The answer was clear: no. But there were bodies in the narrow back yard. There were three of them, all babies. I didn't know what that meant. They'd died so soon after birth that they hadn't had much consciousness for me to tap into, so I hadn't been able to name the cause of death, which is usually quite clear. But the Charleston homeowners had been thrilled with the results, especially after an archaeologist dug up the meager remains of the tiny bodies. They would dine out on the dead babies for the next decade. They'd handed me a check without hesitation.
That's not always the case.
Tolliver said, "Where you want to stop to eat?"
I glanced over. He wasn't fully awake. He reached over to pat my shoulder. "You tired?" he asked.
"I'm okay. We're about thirty miles outside Spartanburg. Too far?"
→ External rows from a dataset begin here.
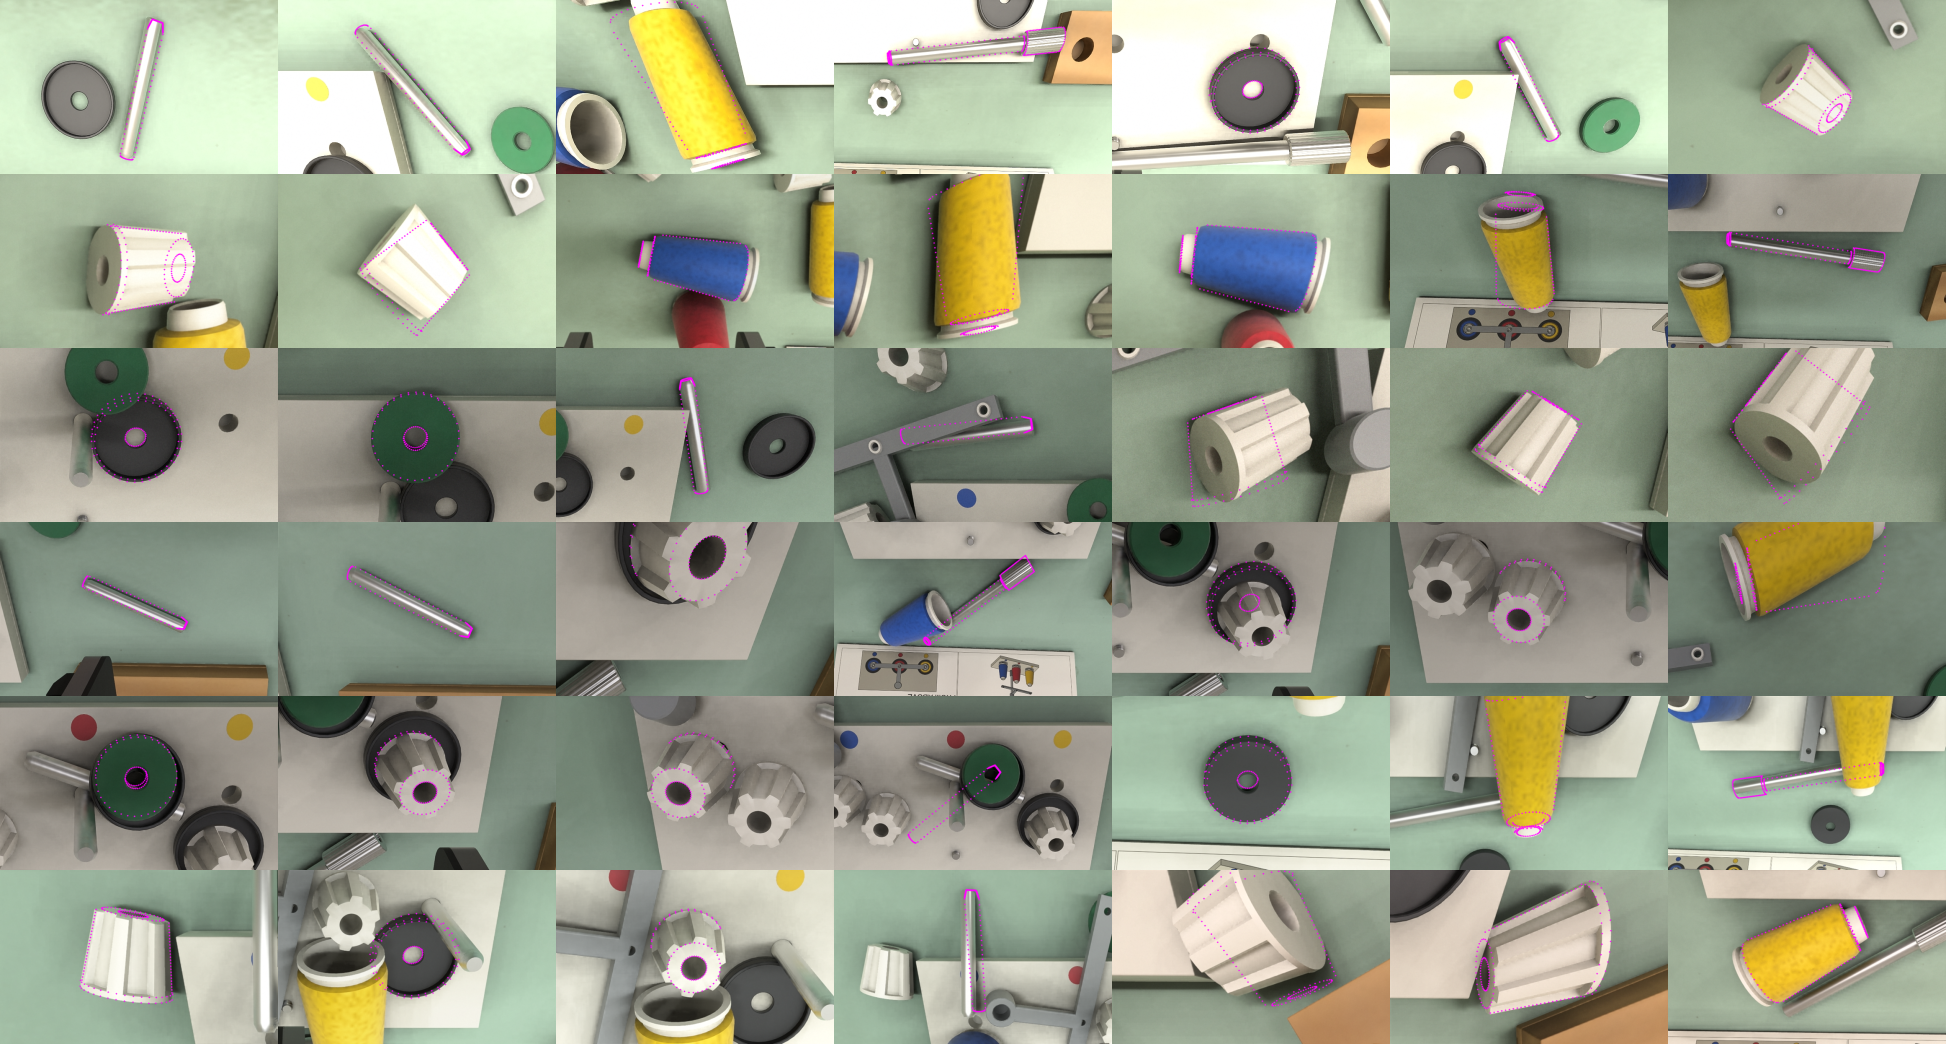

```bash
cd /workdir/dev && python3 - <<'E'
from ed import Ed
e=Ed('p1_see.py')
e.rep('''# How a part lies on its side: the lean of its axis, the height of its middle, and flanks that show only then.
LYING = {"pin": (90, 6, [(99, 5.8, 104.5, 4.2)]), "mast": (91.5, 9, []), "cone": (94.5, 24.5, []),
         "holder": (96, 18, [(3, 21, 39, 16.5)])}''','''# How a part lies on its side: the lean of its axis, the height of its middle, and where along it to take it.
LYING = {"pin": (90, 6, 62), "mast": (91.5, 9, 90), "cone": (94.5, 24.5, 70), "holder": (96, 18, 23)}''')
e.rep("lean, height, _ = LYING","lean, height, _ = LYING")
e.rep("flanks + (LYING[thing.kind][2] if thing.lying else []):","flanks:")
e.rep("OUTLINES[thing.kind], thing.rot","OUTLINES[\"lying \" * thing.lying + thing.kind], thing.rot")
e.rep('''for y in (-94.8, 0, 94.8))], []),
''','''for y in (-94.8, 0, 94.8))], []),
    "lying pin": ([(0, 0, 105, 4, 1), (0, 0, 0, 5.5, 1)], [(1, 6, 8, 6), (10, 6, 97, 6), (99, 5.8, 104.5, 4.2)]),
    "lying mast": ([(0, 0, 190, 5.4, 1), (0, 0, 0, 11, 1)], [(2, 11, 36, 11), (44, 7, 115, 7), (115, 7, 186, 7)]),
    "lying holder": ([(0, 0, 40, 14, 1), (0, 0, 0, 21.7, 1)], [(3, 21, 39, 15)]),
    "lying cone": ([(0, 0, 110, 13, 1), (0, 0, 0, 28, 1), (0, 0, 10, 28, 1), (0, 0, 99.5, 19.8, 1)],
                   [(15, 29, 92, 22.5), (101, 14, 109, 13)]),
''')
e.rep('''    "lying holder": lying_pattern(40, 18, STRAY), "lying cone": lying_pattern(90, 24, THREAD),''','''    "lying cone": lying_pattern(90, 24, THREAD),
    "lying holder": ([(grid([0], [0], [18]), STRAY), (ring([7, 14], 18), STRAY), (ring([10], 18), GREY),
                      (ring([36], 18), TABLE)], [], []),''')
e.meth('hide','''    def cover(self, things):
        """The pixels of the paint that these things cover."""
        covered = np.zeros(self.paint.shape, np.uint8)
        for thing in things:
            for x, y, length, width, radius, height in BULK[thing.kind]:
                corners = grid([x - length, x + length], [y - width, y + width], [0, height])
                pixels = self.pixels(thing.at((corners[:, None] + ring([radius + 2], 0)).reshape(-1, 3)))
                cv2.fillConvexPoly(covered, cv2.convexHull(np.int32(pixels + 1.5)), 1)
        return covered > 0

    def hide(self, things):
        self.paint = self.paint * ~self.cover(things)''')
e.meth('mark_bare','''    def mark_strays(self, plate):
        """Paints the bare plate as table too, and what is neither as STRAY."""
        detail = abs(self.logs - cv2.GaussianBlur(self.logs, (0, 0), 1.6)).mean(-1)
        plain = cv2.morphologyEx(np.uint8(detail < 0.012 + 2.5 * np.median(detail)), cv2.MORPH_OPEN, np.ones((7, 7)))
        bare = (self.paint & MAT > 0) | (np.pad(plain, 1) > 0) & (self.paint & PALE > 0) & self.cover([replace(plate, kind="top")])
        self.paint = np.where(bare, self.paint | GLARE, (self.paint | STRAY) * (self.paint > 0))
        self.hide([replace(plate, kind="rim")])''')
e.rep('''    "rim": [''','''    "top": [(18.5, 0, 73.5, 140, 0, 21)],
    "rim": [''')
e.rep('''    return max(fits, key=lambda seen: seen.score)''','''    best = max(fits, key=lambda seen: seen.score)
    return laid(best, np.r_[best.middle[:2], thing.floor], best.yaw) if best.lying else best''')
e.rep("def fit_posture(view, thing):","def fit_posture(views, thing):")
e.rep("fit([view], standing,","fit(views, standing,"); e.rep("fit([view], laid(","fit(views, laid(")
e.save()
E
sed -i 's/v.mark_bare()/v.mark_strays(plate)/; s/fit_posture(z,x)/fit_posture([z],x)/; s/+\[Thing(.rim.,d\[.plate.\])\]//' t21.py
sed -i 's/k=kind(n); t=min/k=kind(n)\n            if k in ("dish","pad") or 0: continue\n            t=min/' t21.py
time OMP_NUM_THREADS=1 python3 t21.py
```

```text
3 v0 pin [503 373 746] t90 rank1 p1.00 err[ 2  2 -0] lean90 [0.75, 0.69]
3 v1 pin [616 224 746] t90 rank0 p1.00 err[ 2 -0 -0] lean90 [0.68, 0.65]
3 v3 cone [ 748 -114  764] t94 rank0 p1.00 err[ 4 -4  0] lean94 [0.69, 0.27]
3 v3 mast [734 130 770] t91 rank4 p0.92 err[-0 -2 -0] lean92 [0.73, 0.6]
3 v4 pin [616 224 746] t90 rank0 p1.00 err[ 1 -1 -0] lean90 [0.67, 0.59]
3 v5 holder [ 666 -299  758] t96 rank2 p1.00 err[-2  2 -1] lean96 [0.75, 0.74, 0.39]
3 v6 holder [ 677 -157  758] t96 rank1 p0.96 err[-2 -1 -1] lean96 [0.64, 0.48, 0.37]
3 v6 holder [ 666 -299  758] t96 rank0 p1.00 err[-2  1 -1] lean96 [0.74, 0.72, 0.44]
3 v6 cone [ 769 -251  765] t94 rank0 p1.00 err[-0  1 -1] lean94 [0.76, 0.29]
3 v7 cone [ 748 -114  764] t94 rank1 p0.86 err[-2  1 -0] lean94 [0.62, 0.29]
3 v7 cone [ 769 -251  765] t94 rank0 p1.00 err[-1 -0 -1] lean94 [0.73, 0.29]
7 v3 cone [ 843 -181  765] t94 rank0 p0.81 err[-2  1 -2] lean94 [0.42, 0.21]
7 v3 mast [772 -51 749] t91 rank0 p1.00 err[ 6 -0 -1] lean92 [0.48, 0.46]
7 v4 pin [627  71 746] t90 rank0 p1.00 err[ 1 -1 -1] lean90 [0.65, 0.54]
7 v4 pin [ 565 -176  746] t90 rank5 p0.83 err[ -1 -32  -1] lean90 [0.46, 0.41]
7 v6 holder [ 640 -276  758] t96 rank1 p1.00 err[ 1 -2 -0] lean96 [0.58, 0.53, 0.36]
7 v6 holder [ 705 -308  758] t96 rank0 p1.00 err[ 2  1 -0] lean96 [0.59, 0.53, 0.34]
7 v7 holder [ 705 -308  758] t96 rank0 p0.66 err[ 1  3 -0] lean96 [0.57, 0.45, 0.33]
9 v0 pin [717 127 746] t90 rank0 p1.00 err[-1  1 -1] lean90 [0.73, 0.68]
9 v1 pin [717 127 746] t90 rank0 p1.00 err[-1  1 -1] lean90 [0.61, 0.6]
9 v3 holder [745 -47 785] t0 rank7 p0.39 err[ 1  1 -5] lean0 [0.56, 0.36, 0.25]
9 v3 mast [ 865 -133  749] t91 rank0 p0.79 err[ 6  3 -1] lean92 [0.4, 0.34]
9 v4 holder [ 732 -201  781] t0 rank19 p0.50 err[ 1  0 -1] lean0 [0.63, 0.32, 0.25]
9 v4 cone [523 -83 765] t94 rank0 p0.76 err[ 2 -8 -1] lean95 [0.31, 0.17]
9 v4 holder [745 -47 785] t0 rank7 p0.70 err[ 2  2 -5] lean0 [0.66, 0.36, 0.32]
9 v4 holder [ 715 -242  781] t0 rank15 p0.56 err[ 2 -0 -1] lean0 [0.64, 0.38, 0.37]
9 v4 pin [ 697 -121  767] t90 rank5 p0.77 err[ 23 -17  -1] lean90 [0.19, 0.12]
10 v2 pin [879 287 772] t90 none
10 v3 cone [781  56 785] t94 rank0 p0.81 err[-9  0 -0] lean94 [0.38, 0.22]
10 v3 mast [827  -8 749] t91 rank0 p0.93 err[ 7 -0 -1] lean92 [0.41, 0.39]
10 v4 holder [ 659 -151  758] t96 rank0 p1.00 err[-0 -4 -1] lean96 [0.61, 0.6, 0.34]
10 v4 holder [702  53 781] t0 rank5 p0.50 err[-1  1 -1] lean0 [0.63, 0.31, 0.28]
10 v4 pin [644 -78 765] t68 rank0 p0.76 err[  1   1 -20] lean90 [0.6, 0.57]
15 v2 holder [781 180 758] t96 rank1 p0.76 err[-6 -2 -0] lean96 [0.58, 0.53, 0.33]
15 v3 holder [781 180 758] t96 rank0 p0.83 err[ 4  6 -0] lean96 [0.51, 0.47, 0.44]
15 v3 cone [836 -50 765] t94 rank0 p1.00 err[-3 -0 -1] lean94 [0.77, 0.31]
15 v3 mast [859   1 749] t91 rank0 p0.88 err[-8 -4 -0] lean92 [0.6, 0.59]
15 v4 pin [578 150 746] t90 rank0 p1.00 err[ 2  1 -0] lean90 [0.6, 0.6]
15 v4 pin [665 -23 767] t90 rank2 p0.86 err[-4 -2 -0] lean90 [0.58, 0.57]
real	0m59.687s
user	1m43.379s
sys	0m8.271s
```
"Sounds good. Cracker Barrel?"
"You must want some vegetables."
"Yeah. You know what I look forward to, if we really do buy that house we talk about? Cooking for ourselves."
"We do okay when we're at home," I agreed. We had bought a few cookbooks at secondhand bookstores. We picked very simple recipes.
Our apartment in St. Louis was hanging in the balance right now. We spent so much time on the road that it was very nearly a waste of money. But we needed a home base, somewhere to collect our mail, a place to call home when we weren't driving around the United States. We'd been saving up to buy a house, probably somewhere in the Dallas area so we'd be close to our aunt and her husband. They had custody of our two little sisters.
We spotted the restaurant sign we'd been looking for after about twenty miles, and I pulled off the interstate. Though it was about two o'clock in the afternoon, the parking lot was crowded. I tried not to grimace. Tolliver just loved Cracker Barrel. He didn't mind wading through all the kitsch in the store part of the building. So after we parked (about a half mile away) we slogged through the slush past the rocking chairs on the porch, stamping our feet on the mat so we wouldn't track the icy mess inside.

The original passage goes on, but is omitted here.